By Larry Dignan | Jan 25, 2010 |

Bill Gates delivered his 2010 annual letter for the  Bill & Melina Gates Foundation and pointed out a potential health care aid conundrum ahead: Spending on reducing global warming could crimp the foreign aid that would be available to prevent disease.

There are a lot of notable points in Gates’ letter, but the most interesting item comes in his discussion of rich countries aid generosity. Given ballooning deficits of wealthy countries, Gates is right to be worried about foreign aid for preventable diseases. After all, there’s only so much money to go around—even if you are just printing it.

The big question: What impact will spending on global warming have on other categories of foreign aid?

Gates writes:

Deficits are not the only reason that aid budgets might change. Governments will also be increasing the money they spend to help reduce global warming. The final communiqué of the Copenhagen Summit, held last December, talks about mobilizing $10 billion per year in the next three years and $100 billion per year by 2020 for developing countries, which is over three quarters of all foreign aid now given by the richest countries.
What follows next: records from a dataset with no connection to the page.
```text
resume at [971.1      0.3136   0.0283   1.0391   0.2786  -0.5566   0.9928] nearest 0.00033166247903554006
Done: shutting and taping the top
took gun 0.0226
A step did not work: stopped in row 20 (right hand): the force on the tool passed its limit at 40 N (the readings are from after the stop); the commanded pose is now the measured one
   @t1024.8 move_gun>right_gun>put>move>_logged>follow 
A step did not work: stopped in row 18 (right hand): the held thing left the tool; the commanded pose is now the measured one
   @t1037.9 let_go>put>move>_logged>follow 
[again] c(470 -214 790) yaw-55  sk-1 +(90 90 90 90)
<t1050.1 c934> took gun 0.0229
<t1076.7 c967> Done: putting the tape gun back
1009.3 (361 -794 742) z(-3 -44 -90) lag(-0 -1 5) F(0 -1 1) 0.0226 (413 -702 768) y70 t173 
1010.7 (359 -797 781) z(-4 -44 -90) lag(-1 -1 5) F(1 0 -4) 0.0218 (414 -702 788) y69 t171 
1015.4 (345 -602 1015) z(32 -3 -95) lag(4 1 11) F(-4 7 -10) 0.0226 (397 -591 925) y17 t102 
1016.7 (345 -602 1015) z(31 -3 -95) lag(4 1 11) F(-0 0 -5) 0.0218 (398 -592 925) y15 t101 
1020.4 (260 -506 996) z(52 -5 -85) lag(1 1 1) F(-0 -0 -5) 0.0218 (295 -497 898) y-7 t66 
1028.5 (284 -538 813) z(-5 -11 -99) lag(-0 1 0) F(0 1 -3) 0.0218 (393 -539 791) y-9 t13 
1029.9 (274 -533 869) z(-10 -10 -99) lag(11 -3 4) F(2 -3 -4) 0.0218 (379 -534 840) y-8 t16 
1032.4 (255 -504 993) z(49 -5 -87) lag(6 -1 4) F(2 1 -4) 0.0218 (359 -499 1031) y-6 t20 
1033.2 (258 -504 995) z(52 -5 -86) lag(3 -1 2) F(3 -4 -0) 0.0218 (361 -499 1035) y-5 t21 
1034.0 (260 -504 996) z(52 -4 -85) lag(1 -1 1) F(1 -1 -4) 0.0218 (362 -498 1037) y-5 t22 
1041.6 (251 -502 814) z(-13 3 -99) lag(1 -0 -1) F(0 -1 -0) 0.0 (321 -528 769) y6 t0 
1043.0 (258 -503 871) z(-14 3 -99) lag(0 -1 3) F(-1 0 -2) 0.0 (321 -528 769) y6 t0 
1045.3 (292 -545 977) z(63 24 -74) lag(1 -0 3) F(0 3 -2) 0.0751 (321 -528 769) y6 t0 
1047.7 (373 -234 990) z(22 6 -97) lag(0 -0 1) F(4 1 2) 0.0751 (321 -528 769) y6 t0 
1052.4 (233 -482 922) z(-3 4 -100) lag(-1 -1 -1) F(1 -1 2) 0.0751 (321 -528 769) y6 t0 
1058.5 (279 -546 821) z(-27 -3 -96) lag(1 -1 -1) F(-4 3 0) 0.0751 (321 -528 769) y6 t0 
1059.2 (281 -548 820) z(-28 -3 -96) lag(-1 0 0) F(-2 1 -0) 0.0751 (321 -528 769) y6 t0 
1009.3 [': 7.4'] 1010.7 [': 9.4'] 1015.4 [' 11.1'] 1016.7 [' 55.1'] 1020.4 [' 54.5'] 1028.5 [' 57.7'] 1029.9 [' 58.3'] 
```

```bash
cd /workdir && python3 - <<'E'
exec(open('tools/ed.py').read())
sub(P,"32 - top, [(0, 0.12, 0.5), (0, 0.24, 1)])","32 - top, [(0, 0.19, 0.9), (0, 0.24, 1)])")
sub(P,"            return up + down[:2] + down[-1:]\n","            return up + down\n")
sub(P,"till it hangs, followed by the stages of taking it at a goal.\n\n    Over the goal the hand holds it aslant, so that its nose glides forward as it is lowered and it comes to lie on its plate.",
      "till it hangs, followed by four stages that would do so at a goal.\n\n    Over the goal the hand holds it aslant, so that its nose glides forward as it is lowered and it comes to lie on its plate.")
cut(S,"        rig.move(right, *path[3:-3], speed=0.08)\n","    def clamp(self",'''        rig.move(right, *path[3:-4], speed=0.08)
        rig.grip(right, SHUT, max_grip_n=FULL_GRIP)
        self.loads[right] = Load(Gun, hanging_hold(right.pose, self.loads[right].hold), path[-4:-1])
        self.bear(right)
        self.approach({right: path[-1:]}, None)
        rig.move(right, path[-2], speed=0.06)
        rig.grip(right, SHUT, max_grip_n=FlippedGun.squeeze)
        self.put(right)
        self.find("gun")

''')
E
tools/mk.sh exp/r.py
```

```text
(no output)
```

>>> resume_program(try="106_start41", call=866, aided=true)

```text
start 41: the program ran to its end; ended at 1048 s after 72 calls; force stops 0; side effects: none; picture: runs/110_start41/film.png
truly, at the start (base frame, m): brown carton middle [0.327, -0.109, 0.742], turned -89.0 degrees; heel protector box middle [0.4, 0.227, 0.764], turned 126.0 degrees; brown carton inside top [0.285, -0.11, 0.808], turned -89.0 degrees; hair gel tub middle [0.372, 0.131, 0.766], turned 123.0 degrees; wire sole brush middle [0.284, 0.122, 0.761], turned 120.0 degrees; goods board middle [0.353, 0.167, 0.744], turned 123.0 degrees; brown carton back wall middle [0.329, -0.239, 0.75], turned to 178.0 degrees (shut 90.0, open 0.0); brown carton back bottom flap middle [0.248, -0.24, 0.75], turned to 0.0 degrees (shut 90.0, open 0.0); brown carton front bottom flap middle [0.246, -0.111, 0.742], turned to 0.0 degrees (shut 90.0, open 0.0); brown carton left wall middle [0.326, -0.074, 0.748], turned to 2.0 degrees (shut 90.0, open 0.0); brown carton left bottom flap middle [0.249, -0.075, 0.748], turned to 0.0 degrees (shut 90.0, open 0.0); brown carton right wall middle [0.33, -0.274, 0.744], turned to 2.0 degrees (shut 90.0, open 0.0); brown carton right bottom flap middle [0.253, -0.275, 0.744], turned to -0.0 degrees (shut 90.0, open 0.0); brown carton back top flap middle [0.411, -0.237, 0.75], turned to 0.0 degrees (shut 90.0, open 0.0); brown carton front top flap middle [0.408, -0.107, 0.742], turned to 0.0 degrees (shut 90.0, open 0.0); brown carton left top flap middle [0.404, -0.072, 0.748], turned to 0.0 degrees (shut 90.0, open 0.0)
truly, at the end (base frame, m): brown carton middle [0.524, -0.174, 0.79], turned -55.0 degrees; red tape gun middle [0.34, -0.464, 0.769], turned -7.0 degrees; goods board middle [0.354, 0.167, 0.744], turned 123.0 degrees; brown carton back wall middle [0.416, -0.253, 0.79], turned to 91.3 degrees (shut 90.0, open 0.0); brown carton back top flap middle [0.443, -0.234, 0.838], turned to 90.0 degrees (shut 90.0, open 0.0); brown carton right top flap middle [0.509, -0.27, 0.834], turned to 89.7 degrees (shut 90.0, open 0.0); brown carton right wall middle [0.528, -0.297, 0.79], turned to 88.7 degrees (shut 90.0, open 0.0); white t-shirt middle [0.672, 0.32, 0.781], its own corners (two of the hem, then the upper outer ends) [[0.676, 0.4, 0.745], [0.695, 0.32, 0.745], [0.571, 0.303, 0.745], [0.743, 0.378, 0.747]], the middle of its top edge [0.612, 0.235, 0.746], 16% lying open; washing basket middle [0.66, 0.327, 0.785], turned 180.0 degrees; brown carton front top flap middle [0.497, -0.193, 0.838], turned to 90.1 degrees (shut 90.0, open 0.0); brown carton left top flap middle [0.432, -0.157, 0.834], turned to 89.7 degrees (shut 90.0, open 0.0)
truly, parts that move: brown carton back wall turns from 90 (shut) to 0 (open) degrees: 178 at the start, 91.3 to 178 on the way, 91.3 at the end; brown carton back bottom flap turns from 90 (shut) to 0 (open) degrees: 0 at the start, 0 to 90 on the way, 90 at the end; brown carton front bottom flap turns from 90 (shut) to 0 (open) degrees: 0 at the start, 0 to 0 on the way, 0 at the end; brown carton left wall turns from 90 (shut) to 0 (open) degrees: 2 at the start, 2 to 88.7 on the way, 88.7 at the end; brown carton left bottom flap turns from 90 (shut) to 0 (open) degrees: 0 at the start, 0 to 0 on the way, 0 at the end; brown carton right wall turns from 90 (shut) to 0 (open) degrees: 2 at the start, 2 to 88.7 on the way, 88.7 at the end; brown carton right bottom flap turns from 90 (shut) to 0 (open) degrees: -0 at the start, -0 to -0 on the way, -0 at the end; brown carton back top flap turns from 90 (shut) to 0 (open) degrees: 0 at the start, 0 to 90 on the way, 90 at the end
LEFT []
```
I am concerned that some of this money will come from reducing other categories of foreign aid, especially health. If just 1 percent of the $100 billion goal came from vaccine funding, then 700,000 more children could die from preventable diseases. In the long run, not spending on health is a bad deal for the environment because improvements in health, including voluntary family planning, lead people to have smaller families, which in turn reduces the strain on the environment.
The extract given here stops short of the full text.